The key is to take yourself out of your normal routine and pamper yourself. A mind at rest is a creative mind. Like Archimedes, plenty of people have had a "eureka!" moment in the tub.

Creativity in Action

For me, the first half of this year has been an intense period of creation, with new fiction books underway and a new business in the pipeline. 
During this busy period, I'm walking on the beach almost every day, alone or sharing insights with my husband away from the office and the house. This simple change of scenery clears our mind of the mundane and opens a portal to a plethora of new ideas and creative thinking so essential to creative production.
As an author and entrepreneur, I've learned the importance of recharging the creative batteries. Small time-outs, taken regularly, can yield large results. What are your favorite creativity hacks?


Sue Coletta said...

I often get my best ideas in the shower. I never understood why. Now it all makes sense. Thank you, Jan.
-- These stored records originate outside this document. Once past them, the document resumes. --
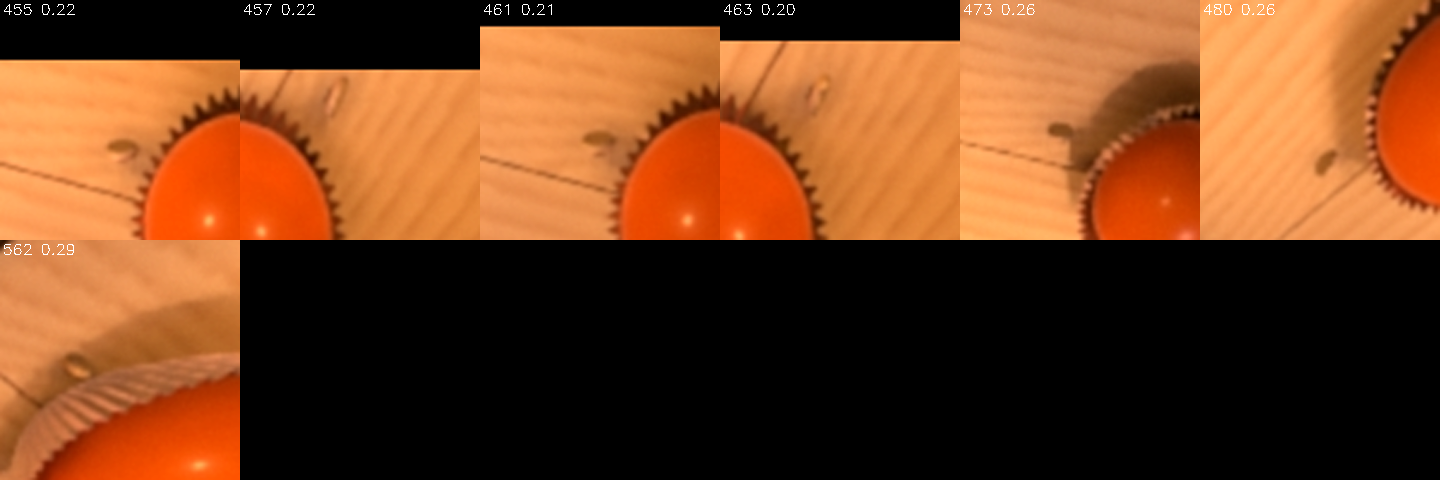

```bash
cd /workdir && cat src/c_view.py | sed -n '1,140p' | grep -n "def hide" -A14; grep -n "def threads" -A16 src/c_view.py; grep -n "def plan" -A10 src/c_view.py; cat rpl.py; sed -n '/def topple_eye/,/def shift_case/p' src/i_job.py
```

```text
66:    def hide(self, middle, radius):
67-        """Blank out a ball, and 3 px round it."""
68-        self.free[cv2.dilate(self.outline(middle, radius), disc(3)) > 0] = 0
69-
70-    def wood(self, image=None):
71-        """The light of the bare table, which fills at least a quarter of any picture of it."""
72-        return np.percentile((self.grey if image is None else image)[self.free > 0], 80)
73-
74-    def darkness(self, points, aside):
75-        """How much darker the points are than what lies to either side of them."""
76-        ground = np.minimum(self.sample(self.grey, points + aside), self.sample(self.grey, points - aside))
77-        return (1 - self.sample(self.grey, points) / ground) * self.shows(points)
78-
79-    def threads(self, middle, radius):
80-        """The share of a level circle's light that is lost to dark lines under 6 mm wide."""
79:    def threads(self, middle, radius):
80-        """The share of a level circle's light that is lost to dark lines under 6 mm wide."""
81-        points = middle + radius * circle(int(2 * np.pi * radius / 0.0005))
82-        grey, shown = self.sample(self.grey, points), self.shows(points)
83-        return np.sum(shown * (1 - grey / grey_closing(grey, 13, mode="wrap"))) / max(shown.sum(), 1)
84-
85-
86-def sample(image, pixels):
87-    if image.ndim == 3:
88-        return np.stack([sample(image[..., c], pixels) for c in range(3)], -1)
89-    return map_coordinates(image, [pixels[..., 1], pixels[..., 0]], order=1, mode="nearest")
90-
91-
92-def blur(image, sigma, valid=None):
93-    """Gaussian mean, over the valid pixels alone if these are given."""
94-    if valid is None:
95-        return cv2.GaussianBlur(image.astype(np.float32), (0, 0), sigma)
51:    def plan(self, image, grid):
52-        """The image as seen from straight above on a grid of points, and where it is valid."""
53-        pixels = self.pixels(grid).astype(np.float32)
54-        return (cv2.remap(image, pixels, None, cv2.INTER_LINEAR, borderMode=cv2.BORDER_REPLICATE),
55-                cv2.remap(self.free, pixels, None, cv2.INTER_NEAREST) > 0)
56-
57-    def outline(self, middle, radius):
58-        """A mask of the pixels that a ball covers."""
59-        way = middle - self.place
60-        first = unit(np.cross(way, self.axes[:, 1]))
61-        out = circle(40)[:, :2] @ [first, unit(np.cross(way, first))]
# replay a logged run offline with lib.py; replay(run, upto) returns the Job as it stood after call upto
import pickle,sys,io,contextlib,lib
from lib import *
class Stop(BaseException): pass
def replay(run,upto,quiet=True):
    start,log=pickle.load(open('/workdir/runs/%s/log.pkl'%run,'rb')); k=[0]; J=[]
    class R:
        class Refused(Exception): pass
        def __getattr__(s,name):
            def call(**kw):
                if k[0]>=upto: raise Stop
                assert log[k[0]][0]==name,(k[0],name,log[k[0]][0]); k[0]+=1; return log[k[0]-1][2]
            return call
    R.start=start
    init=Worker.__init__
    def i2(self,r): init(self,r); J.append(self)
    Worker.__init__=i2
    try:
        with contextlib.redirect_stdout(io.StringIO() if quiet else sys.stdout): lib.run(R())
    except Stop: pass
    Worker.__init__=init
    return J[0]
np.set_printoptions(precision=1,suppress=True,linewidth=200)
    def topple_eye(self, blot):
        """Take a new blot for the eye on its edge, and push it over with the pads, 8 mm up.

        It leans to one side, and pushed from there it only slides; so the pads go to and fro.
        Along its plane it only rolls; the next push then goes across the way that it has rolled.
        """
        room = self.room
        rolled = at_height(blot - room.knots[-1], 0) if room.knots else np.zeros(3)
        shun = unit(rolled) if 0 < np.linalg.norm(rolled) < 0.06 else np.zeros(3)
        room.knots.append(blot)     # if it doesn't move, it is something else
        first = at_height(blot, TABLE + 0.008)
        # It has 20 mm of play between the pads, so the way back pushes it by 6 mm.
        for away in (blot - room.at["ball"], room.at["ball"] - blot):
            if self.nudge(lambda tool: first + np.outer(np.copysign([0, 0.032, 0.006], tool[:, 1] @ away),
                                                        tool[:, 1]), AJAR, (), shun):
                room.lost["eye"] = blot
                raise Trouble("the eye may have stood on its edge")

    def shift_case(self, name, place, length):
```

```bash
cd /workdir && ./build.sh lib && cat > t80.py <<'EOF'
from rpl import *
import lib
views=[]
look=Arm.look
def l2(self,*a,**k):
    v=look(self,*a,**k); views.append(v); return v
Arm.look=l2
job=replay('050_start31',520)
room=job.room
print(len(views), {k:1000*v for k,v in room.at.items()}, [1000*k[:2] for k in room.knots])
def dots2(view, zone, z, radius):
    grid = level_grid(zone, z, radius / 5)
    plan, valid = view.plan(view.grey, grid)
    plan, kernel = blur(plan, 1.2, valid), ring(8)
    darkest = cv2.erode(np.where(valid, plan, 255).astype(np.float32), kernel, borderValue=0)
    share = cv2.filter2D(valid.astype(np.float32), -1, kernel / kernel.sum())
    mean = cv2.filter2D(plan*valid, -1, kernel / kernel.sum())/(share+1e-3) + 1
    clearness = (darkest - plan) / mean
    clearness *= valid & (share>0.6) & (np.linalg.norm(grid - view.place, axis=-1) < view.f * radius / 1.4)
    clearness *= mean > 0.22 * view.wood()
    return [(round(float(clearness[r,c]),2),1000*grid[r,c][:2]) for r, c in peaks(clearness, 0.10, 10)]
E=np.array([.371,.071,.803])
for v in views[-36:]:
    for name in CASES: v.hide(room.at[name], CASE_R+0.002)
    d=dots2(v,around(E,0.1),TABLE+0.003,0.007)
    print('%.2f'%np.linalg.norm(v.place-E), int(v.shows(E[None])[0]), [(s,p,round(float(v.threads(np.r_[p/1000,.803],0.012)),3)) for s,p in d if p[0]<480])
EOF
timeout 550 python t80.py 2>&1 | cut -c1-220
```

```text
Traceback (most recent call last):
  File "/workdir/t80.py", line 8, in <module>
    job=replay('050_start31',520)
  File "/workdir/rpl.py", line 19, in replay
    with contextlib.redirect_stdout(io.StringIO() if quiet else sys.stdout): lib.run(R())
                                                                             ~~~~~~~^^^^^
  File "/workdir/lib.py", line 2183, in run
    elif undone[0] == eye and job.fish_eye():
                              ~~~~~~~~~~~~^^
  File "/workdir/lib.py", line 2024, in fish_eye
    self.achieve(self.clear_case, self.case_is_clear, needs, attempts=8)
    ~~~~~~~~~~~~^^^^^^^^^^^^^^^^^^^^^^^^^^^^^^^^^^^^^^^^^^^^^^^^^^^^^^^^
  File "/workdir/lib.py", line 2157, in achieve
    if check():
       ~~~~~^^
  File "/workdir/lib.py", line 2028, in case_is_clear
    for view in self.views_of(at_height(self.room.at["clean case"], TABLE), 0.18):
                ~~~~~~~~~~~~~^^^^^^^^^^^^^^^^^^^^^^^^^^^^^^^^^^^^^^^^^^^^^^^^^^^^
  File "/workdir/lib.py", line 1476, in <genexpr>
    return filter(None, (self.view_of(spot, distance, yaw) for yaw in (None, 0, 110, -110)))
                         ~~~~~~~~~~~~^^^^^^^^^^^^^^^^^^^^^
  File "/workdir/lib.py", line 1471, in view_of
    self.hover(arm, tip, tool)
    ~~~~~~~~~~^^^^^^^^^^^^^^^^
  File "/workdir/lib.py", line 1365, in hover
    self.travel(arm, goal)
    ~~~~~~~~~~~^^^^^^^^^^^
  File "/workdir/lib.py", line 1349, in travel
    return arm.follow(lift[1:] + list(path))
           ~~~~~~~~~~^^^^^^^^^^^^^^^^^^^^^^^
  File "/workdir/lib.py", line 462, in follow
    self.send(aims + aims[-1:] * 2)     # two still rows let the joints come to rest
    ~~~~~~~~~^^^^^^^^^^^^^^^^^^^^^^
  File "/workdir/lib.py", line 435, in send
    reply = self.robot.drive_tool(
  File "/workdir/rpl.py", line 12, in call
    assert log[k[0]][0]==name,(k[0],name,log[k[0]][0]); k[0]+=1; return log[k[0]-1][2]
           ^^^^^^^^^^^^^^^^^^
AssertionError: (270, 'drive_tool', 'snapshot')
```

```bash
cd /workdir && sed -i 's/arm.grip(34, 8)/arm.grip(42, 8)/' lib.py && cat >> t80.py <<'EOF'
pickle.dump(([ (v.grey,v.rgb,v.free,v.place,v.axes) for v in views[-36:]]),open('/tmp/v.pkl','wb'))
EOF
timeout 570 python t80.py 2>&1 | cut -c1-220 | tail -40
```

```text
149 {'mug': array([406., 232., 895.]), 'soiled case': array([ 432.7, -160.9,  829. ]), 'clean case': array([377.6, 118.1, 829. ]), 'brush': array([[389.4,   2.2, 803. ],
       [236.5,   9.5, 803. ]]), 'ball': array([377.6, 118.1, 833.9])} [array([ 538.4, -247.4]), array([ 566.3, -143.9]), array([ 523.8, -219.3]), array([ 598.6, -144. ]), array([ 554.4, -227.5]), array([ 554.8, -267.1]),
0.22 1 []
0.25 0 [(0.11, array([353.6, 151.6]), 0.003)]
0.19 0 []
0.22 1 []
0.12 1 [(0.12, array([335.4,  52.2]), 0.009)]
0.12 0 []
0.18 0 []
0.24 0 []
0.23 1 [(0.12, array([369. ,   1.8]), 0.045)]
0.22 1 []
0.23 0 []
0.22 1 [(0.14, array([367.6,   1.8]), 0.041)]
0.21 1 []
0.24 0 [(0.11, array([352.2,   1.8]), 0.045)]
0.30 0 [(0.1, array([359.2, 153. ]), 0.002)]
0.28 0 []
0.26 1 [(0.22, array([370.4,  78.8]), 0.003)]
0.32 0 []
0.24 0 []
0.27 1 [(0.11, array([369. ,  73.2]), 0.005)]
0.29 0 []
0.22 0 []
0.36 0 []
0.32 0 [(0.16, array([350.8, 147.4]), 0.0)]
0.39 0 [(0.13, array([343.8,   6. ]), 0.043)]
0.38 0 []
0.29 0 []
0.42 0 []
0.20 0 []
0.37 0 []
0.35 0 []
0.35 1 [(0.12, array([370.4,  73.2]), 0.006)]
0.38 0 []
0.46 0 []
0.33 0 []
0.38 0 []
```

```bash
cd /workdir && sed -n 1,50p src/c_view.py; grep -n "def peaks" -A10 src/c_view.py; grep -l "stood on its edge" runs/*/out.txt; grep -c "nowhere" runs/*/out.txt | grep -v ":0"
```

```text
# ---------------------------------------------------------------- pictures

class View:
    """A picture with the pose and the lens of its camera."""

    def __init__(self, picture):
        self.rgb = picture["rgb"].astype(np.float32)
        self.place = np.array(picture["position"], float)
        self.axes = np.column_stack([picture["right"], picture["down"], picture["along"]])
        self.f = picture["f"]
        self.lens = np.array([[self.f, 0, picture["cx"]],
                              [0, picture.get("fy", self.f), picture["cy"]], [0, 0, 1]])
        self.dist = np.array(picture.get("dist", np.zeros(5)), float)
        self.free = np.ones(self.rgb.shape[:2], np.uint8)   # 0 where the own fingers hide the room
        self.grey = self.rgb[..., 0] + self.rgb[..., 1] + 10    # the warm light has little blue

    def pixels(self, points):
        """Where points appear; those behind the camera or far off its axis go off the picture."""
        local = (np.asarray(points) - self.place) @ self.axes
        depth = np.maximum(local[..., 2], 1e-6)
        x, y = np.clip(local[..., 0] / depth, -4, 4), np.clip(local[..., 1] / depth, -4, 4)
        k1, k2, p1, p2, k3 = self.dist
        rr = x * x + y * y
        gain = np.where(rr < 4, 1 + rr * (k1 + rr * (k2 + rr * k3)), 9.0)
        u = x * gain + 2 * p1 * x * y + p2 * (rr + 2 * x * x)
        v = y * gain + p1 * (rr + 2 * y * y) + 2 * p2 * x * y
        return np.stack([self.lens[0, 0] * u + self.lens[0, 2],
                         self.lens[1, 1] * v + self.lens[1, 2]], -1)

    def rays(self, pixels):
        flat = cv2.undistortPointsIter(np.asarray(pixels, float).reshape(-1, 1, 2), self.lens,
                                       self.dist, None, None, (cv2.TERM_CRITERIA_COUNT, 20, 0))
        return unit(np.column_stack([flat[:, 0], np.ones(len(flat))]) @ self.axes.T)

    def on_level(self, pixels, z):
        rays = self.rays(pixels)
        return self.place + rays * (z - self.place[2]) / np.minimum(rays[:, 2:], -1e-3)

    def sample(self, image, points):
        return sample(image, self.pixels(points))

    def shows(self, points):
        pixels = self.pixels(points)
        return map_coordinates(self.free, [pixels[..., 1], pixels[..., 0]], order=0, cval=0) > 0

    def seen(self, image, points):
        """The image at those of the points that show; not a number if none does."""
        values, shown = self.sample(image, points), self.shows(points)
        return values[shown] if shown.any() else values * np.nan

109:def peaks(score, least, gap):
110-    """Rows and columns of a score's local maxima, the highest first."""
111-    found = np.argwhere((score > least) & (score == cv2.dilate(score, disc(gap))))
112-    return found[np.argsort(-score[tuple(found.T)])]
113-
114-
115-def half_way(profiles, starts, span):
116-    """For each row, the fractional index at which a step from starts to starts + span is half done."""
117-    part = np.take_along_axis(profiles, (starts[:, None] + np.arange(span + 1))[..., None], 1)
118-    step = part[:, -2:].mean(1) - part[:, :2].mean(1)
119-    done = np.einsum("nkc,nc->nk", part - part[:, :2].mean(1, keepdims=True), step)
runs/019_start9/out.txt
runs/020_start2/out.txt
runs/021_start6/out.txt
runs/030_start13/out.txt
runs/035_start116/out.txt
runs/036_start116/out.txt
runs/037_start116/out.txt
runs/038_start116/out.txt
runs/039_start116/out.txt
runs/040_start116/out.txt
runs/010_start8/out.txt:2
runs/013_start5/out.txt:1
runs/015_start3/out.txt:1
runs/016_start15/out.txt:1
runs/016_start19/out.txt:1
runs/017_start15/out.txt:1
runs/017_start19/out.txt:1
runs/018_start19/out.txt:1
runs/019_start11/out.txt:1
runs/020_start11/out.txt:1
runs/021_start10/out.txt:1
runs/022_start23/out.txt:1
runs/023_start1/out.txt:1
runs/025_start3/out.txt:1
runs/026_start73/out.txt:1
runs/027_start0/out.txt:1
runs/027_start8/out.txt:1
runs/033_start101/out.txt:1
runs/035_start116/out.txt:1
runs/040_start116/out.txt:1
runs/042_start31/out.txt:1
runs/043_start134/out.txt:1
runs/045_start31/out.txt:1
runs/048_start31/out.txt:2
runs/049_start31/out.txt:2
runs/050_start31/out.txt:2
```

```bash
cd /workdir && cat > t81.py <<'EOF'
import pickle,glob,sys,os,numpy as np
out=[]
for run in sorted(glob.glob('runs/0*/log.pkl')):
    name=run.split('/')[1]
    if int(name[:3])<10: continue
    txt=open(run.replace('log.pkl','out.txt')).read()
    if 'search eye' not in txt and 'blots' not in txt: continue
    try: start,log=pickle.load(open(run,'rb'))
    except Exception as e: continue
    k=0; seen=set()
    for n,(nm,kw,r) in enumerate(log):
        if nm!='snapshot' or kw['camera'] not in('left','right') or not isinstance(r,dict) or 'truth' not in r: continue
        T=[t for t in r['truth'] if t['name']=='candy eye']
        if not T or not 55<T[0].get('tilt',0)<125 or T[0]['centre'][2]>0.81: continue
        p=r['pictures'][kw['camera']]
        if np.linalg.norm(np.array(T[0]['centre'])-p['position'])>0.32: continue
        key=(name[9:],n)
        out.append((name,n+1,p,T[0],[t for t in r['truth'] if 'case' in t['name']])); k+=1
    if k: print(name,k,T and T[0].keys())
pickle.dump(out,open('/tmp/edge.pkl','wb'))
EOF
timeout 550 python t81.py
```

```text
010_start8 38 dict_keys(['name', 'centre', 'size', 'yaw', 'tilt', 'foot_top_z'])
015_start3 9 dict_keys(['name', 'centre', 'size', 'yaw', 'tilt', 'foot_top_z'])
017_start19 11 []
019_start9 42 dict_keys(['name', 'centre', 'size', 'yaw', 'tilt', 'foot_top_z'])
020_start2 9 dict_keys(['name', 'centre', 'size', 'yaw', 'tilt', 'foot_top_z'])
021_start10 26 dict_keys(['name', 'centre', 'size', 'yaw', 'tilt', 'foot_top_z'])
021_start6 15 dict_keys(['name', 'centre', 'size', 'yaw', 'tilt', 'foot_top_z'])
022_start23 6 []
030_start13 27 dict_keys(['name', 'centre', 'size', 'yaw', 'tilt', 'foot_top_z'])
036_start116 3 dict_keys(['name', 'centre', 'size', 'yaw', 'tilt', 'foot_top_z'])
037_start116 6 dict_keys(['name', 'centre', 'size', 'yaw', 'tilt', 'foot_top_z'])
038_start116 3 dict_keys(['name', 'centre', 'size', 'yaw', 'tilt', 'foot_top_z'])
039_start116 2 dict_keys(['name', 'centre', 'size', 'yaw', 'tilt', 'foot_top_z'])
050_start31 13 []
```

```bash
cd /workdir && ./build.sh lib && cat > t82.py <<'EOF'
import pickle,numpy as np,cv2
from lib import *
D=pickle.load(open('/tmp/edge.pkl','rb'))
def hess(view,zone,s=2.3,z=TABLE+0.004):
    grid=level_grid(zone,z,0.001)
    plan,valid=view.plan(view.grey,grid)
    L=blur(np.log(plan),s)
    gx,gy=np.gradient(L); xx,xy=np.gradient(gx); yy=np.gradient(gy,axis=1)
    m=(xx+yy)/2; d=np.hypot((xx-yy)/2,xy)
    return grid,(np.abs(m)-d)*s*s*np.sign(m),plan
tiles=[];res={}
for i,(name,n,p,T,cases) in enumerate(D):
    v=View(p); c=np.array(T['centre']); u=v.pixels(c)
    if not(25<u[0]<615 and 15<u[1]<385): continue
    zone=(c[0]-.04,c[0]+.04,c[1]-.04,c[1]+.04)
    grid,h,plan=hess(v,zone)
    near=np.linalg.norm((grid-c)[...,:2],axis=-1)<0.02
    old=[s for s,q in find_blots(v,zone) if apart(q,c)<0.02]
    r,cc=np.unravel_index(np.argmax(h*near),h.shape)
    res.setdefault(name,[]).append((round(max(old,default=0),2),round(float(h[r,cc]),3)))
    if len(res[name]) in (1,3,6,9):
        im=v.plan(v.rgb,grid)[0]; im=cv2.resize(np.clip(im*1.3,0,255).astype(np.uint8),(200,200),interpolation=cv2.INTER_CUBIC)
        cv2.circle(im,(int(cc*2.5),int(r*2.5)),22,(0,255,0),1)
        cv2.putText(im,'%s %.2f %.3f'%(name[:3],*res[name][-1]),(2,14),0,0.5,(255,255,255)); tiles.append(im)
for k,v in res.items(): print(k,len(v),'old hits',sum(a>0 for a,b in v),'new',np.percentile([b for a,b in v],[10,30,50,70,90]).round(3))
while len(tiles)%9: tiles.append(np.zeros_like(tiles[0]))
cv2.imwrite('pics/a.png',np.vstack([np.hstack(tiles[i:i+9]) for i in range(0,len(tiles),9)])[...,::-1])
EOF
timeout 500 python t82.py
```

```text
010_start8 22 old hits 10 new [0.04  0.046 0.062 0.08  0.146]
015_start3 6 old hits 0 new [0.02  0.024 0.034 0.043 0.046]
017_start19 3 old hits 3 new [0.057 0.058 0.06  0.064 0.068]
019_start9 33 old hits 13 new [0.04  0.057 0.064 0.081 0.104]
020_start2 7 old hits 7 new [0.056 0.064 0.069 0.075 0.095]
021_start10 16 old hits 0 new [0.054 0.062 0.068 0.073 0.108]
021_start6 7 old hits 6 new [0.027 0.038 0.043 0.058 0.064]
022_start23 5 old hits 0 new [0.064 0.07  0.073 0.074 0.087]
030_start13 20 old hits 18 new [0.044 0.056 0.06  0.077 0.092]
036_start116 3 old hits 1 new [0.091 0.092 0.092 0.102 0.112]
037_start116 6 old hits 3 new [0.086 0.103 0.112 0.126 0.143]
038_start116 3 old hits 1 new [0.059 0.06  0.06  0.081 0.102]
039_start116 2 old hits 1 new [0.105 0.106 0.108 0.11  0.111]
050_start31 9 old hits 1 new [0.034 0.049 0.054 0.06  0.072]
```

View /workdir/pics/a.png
I think I'll take that trip to the lake my husband has been pestering me to take. Who knows, maybe I'll come up with a fantastic new character or a premise for a new book. Be rest assured, your advice will not be wasted on me.

Unknown said...

Hi Sue, glad to give you a nudge! I'm off to walk on the beach and dream up my next novel :)

Unknown said...

A long soak in the tub is a good idea :)

Conrad Tuerk Jr. said...

Nice list, Jan.

I'll add a fourth: limit internet use. It can become my black hole, a huge drain on time and creative energy.

Unknown said...

You're right, Conrad. Good idea for creatives to tackle their creative work first in the day.